Publié le 21 février 2017 à 9h53 - Dernière mise à jour le 29 novembre 2022 à 12h31
Dans sa tribune, Renaud Muselier (LR), député européen, président délégué de la Région Provence-Alpes-Côte d’Azur met en exergue les failles de la diplomatie française à la suite d’une interview du ministre des Affaires étrangères, Jean-Marc Ayrault qui déclare: «La France n’acceptera pas qu’on lui dicte ses choix…»
Dans une interview offensive, le ministre des Affaires étrangères Jean-Marc Ayrault a voulu faire croire à un réveil de la diplomatie française. «La France n’acceptera pas qu’on lui dicte ses choix.», indique-t-il. Comme au Liban, où l’obéissance servile de Laurent Fabius aux positions saoudiennes empêche notre pays d’y jouer le rôle qui devrait être le sien ? Comme en Turquie en juillet 2016, où un faux coup d’État suivi d’une purge digne des plus grandes heures soviétiques n’ont pas suffi à émouvoir Jean-Marc Ayrault ? Comme face à la Russie, quand les sanctions demandées par les États-Unis en juillet 2014, et immédiatement prises par l’Union européenne à l’initiative de la France, ont porté atteinte à nos relations commerciales et mis en difficulté nos propres agriculteurs, nos propres intérêts ? Comme dans le conflit israélo-palestinien, quand la France s’est vautrée dans une position caricaturale, poussant même Laurent Fabius à menacer Israël d’une reconnaissance de l’État palestinien en cas d’échec de négociations ? C’était en janvier 2016, il y a seulement un an. Comme en août 2015 quand, après d’incessantes «inquiétudes» manifestées par les États-Unis, la France a renoncé à la vente programmée à la Russie de navires militaires ? Dans le contexte ukrainien, cela aurait pu être présenté comme une démonstration de force : il n’en a rien été, nous n’étions jamais apparus aussi faibles, aussi influençables. Comme lorsque, le 31 août 2013, Barack Obama téléphone à François Hollande pour lui indiquer la marche à suivre dans la crise syrienne ? Souvenons-nous que, «déterminé» à bombarder les positions du régime de Bachar El-Assad, François Hollande s’est alors immédiatement rangé à la prudence de son homologue américain.

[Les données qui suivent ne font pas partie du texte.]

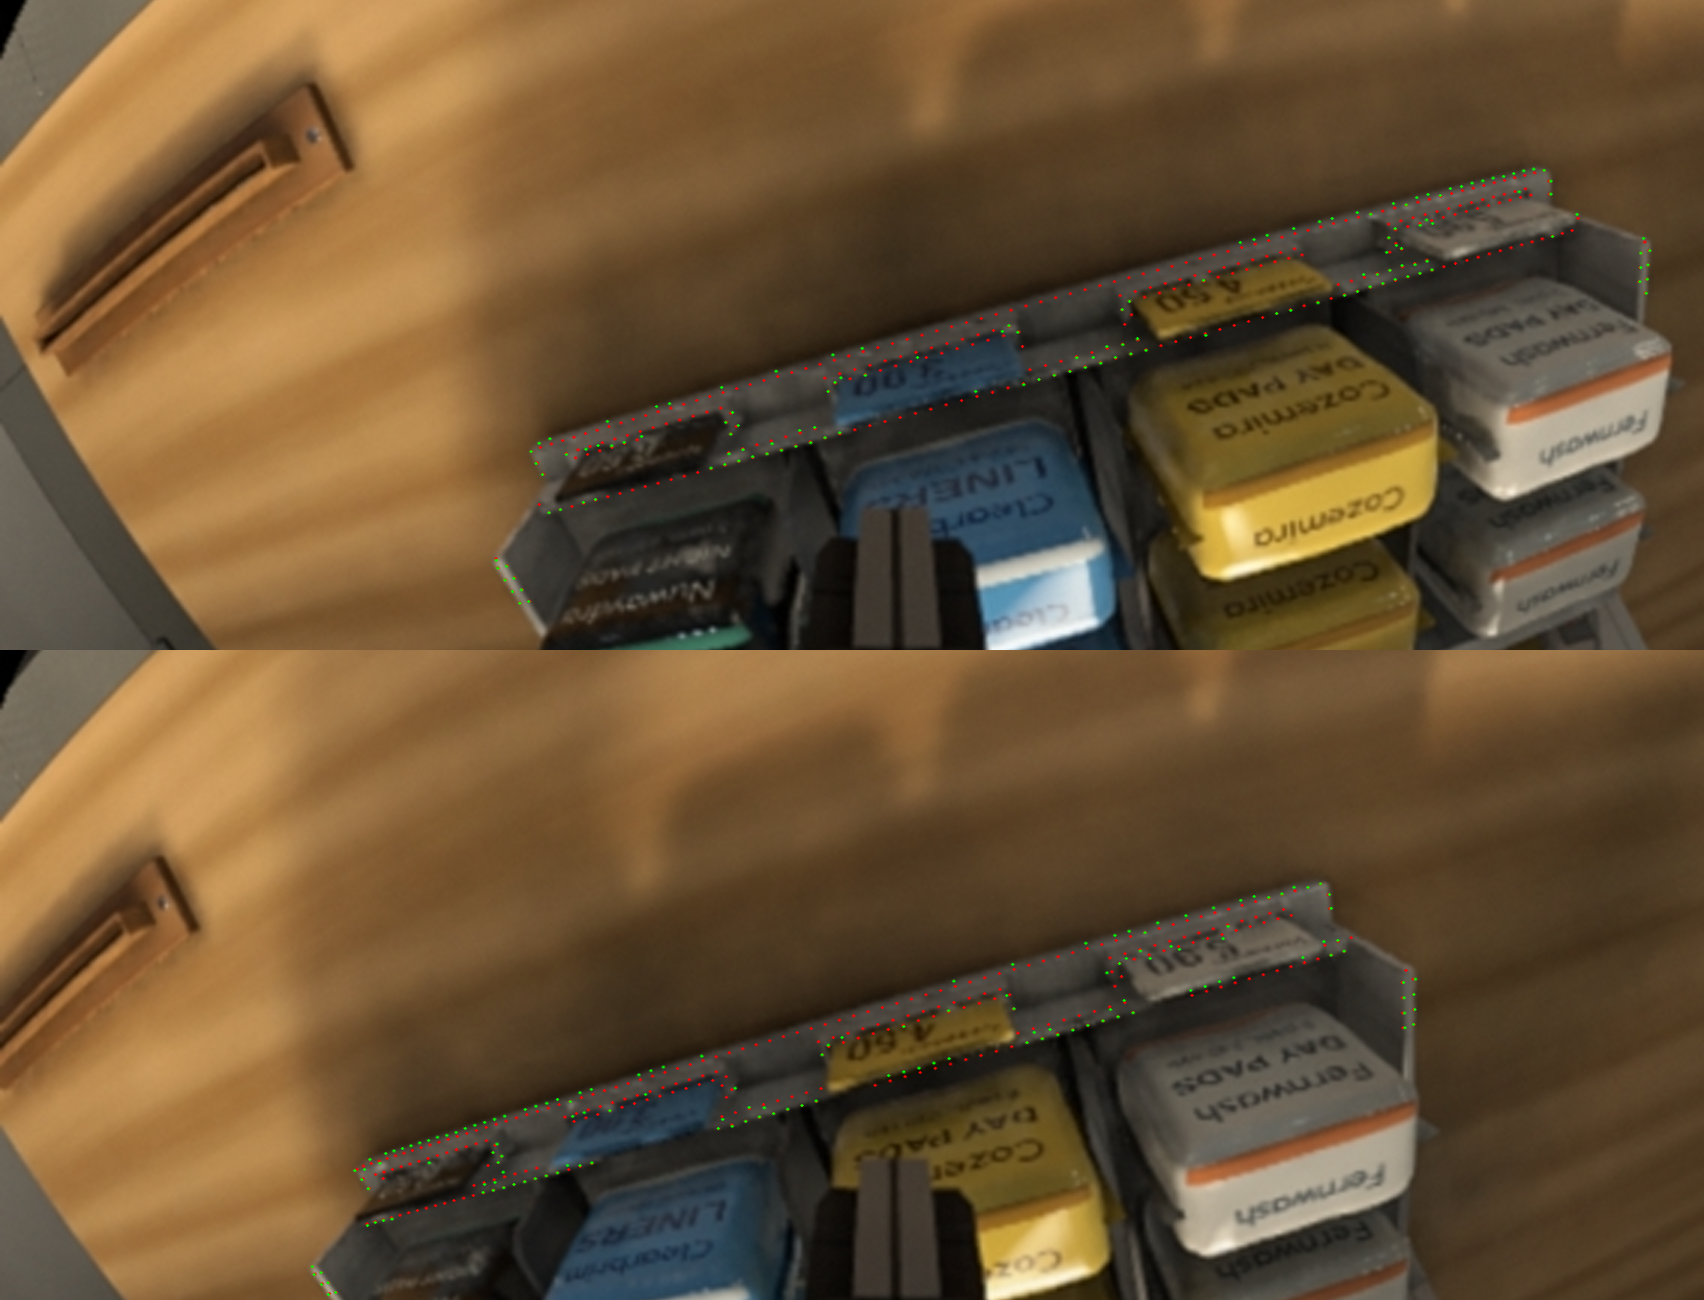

Dans ce dossier, justement, l’incapacité de la France à porter une voix différente de celle de l’allié américain a profondément atteint sa crédibilité. Autrefois interlocuteur crédible et respecté du monde arabe, la France est désormais inaudible. Comme l’était le Royaume-Uni en 2003, quand Tony Blair était considéré comme le porte-voix européen des intérêts stratégiques américains.
D’une puissance objective et respectable, la France est devenue une puissance arrogante et surtout moralisatrice. Le chantre grotesque de l’« Irréel Politik », formule éloquente choisie par Hubert Védrine pour décrire ce nouveau chapitre de notre diplomatie. Prenant comme prétexte les débuts chaotiques de Donald Trump,
Jean-Marc Ayrault essaie de redonner du sens à nos orientations stratégiques. A deux mois de l’élection présidentielle, cela ressemble à s’y méprendre à un baroud d’honneur : une année de ministère au Quai d’Orsay ne peut de toute façon pas suffire à réparer les dégâts causés par Laurent Fabius. Car s’il est nécessaire d’être très vigilant pour éviter l’ingérence russe dont chacun semble aujourd’hui se préoccuper, quelques rappels utiles : C’est la Counter Intelligence Agency américaine qui a espionné la campagne de l’élection présidentielle en 2012. C’est l’Arabie Saoudite qui, depuis mars 2015, mène une guerre sanglante et sans fin contre le Yémen, cumulant massacres de civils dans l’indifférence totale des puissances occidentales. C’est la National Security Agency américaine qui, jusqu’en 2012 et donc sous l’égide de George W. Bush puis de Barack Obama, a espionné les principaux décideurs politiques français. La priorité diplomatique de la France doit désormais être de retrouver son indépendance, sa liberté d’expression, que le monde entier nous enviait. Indépendance vis-à-vis des Russes, des Américains, des Saoudiens, des Iraniens, indépendance vis-à-vis de toutes les puissances qui seule permet de dialoguer d’égal à égal. Car, sur la scène internationale, il n’existe pas de puissance possible pour ceux qui se contentent d’être des perroquets.